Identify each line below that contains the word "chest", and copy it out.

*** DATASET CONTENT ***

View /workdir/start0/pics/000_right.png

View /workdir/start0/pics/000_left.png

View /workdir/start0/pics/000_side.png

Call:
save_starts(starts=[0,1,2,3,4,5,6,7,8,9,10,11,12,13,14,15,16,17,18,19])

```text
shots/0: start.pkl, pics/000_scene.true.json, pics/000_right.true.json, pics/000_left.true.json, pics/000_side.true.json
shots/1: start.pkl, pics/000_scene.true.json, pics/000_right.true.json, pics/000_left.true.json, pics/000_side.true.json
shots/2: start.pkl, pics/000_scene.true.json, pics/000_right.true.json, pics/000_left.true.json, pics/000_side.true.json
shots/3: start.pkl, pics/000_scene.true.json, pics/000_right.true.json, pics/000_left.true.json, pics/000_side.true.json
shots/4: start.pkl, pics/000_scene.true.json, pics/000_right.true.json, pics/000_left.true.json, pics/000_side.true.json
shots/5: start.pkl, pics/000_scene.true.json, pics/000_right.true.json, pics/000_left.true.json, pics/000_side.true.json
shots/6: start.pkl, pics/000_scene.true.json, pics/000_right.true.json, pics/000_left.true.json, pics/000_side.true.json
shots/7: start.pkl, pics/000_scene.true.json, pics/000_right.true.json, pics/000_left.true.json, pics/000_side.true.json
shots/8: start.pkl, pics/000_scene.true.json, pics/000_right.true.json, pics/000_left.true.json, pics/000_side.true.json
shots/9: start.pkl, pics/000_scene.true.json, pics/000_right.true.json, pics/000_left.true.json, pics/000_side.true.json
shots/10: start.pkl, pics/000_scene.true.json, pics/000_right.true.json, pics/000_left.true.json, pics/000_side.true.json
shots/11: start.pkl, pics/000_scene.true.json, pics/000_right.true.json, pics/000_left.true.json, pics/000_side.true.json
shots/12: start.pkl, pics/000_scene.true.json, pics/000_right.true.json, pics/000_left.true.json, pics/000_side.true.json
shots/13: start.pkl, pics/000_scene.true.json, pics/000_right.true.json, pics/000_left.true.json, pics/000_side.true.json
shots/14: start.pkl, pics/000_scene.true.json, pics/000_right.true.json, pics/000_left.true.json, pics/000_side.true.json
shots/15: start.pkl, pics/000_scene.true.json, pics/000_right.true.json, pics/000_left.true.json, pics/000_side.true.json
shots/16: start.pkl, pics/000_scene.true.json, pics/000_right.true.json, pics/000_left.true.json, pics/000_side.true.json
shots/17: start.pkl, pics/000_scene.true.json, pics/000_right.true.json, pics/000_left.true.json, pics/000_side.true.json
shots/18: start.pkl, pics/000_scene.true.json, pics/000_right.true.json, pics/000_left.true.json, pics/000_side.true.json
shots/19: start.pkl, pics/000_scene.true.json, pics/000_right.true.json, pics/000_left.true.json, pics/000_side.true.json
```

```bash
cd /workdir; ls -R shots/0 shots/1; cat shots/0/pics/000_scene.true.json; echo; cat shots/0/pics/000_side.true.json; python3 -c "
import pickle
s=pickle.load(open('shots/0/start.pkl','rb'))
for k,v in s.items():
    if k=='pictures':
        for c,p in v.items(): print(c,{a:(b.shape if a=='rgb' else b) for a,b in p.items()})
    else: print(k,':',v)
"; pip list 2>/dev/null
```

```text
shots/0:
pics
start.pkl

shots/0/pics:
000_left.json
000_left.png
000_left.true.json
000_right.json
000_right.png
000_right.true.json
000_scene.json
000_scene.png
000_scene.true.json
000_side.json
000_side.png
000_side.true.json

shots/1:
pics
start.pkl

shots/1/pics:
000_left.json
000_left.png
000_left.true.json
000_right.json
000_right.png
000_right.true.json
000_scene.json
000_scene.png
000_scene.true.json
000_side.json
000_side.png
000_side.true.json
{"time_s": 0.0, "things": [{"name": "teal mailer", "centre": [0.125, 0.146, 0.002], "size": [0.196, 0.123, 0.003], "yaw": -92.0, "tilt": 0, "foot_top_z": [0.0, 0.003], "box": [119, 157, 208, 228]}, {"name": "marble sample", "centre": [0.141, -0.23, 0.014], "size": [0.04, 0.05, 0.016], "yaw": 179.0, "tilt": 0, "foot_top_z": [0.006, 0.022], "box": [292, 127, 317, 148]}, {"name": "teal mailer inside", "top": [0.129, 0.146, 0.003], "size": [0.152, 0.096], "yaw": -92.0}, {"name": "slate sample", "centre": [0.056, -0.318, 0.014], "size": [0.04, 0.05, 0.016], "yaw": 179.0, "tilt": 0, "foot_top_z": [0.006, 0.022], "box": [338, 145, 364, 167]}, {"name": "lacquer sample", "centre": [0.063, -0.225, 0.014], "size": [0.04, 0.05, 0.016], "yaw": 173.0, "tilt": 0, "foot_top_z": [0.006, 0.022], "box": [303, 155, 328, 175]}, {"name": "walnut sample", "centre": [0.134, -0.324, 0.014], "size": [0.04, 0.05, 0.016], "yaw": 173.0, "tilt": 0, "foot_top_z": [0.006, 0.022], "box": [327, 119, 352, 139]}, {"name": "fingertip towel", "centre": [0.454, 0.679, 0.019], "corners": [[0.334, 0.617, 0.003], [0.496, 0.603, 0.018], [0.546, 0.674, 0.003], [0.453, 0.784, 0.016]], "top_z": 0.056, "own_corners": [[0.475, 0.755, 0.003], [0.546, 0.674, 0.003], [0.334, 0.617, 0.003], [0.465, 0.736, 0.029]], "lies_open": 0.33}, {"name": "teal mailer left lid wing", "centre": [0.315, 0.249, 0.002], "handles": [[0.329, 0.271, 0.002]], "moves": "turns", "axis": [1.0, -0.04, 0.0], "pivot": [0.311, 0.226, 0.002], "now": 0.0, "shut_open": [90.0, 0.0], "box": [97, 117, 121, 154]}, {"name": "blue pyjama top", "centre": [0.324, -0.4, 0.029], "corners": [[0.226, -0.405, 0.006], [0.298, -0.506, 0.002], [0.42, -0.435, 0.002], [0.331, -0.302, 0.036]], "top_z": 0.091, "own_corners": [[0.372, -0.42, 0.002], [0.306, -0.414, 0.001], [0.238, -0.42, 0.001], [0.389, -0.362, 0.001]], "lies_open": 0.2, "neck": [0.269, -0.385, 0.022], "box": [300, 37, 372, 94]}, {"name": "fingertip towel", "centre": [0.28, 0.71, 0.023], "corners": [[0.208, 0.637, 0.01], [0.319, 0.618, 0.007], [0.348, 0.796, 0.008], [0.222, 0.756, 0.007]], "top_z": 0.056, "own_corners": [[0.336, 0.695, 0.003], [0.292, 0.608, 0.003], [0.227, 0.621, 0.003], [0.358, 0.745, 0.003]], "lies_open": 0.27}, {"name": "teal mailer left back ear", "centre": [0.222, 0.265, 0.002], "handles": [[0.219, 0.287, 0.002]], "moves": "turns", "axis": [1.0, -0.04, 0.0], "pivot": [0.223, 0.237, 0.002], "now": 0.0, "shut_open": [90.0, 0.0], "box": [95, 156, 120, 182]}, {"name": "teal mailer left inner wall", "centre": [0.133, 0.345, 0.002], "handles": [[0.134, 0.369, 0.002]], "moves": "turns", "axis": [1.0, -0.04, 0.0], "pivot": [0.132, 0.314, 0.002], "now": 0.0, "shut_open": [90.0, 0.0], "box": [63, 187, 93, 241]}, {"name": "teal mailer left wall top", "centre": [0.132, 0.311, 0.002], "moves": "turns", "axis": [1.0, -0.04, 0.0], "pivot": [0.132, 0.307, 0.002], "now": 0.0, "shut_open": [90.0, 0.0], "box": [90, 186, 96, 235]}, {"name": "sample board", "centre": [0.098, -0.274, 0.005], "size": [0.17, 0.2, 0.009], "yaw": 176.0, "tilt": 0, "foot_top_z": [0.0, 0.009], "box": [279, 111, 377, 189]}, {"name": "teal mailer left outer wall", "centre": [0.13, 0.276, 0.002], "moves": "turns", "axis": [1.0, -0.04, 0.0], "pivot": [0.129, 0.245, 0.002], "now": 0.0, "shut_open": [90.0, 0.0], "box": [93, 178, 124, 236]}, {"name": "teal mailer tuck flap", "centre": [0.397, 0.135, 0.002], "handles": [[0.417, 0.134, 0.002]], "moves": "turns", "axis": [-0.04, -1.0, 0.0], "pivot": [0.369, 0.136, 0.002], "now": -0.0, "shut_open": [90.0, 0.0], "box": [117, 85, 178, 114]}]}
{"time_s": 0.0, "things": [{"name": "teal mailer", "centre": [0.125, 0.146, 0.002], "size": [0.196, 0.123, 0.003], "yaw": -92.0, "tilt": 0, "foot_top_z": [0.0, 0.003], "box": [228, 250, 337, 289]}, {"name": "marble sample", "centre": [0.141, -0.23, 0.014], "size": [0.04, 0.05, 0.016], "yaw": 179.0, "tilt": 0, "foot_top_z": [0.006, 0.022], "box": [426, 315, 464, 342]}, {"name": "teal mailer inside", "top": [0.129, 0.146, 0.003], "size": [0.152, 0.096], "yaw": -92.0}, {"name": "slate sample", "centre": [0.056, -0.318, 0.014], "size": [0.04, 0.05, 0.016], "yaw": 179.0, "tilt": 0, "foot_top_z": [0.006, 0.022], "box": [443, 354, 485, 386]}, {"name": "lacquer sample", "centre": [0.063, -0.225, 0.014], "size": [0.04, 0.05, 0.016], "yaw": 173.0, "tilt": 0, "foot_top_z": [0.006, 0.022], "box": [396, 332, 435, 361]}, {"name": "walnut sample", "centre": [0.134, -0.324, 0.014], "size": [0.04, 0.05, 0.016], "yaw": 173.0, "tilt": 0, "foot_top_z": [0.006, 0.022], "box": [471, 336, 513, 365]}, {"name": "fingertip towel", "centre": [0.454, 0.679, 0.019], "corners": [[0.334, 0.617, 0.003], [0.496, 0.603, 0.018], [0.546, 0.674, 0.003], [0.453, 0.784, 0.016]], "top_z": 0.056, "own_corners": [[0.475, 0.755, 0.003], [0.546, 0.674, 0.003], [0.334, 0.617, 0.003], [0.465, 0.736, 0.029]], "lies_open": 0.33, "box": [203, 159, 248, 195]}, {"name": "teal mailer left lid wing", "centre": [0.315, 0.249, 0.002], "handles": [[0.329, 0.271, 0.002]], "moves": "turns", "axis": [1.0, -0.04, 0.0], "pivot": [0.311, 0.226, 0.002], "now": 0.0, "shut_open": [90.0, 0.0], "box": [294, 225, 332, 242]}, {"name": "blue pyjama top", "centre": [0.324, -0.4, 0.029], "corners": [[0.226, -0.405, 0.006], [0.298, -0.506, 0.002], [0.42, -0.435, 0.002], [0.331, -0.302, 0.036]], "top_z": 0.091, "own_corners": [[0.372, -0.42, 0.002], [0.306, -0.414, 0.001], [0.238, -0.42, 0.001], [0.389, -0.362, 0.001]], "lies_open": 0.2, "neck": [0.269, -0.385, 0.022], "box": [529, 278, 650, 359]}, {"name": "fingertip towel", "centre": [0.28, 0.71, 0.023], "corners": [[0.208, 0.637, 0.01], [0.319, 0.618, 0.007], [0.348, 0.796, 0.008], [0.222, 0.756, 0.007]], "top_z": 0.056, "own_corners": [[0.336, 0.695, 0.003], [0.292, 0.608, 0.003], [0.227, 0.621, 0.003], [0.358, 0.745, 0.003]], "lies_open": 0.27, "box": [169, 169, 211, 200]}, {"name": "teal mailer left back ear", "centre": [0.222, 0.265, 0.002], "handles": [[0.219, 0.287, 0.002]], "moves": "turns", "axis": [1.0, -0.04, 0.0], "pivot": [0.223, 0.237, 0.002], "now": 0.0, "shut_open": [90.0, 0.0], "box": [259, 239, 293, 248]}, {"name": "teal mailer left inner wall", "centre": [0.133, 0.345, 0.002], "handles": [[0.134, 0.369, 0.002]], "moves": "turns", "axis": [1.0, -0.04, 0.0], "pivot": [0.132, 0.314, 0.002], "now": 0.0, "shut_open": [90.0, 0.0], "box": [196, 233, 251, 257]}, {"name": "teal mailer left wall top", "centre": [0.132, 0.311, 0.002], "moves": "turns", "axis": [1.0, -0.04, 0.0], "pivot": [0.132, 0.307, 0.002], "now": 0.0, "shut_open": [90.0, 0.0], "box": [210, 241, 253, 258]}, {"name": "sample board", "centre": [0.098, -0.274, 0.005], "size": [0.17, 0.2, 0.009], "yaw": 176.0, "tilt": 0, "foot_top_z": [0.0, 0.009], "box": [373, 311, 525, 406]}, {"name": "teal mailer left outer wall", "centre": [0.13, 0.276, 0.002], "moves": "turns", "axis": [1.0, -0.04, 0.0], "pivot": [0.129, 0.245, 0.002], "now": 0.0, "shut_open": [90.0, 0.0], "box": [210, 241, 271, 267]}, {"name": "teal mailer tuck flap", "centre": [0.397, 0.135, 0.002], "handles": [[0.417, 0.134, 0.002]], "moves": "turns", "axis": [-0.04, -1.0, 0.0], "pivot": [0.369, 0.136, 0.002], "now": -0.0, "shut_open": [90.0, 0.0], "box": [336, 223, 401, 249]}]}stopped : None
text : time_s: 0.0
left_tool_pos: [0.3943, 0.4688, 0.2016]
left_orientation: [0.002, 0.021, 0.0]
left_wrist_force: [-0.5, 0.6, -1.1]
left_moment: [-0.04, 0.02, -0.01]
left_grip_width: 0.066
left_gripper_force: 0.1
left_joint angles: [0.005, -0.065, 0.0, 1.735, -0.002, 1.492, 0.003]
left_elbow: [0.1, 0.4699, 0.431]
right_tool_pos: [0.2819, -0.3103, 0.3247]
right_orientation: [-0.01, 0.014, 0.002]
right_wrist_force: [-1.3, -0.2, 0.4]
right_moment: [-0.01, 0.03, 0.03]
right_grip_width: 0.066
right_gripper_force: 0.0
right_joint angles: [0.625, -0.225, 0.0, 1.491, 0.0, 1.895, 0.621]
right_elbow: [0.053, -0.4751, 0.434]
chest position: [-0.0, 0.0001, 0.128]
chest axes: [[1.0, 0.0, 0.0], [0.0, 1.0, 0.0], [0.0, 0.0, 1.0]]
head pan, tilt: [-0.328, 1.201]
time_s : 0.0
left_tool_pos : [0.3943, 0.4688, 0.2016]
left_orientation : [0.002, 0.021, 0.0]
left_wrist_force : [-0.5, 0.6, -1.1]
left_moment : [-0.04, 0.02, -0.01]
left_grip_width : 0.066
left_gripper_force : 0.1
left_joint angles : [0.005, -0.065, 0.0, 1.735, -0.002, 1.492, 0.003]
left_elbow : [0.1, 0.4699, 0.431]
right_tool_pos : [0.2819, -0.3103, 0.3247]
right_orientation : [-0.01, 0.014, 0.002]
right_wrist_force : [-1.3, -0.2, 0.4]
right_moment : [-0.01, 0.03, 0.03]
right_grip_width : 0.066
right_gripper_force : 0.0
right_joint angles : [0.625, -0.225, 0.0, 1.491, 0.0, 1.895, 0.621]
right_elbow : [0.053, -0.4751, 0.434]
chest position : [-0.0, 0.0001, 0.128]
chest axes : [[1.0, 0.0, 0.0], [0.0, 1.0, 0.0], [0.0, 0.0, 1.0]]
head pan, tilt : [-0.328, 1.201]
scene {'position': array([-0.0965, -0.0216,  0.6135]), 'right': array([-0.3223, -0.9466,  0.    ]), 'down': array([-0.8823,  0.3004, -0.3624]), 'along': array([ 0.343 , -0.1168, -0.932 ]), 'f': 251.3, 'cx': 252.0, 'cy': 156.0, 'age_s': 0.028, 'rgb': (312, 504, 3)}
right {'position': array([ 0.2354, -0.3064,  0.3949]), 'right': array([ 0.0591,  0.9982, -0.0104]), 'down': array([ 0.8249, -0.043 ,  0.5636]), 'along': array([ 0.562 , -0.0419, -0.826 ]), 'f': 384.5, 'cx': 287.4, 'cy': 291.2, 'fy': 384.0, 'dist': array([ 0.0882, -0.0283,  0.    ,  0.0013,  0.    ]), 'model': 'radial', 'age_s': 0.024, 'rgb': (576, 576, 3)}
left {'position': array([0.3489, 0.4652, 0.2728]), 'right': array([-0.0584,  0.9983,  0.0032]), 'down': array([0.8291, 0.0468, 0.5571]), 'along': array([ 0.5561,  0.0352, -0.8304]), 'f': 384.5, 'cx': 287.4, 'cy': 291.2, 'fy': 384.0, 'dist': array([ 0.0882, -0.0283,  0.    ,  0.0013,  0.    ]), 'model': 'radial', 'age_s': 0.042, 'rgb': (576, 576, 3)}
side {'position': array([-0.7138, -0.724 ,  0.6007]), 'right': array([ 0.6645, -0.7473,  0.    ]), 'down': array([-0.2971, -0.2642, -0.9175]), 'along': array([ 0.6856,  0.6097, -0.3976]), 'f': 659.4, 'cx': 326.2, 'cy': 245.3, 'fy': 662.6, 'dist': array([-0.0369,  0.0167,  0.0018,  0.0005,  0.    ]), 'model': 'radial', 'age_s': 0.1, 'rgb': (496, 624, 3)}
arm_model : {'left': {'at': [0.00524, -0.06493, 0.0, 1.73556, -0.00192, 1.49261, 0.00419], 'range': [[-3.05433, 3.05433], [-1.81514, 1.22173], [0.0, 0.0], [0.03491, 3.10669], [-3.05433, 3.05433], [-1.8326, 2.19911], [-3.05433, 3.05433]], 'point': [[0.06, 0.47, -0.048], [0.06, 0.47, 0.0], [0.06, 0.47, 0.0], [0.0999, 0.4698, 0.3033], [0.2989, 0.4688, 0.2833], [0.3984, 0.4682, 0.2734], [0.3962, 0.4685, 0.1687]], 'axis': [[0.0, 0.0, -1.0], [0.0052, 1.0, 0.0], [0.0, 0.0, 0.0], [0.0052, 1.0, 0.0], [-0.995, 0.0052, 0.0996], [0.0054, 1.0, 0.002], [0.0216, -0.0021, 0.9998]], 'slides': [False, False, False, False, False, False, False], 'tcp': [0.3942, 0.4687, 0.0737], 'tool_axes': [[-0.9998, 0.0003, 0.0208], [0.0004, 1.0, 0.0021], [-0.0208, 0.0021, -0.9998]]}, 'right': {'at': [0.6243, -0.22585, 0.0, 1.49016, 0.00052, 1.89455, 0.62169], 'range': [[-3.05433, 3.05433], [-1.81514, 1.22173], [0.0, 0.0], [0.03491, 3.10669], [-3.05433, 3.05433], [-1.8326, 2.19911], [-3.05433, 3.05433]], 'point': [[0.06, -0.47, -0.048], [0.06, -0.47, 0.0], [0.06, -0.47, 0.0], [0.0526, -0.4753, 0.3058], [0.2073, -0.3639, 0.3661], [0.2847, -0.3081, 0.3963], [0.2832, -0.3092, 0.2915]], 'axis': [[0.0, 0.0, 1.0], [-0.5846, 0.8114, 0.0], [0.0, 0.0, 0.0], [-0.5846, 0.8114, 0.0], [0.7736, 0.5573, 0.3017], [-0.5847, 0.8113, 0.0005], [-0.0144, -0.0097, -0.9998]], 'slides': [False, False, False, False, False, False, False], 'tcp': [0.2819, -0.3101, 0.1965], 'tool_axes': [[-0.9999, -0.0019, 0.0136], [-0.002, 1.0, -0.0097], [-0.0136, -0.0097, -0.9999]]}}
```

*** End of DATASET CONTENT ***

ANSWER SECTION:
chest position: [-0.0, 0.0001, 0.128]
chest axes: [[1.0, 0.0, 0.0], [0.0, 1.0, 0.0], [0.0, 0.0, 1.0]]
chest position : [-0.0, 0.0001, 0.128]
chest axes : [[1.0, 0.0, 0.0], [0.0, 1.0, 0.0], [0.0, 0.0, 1.0]]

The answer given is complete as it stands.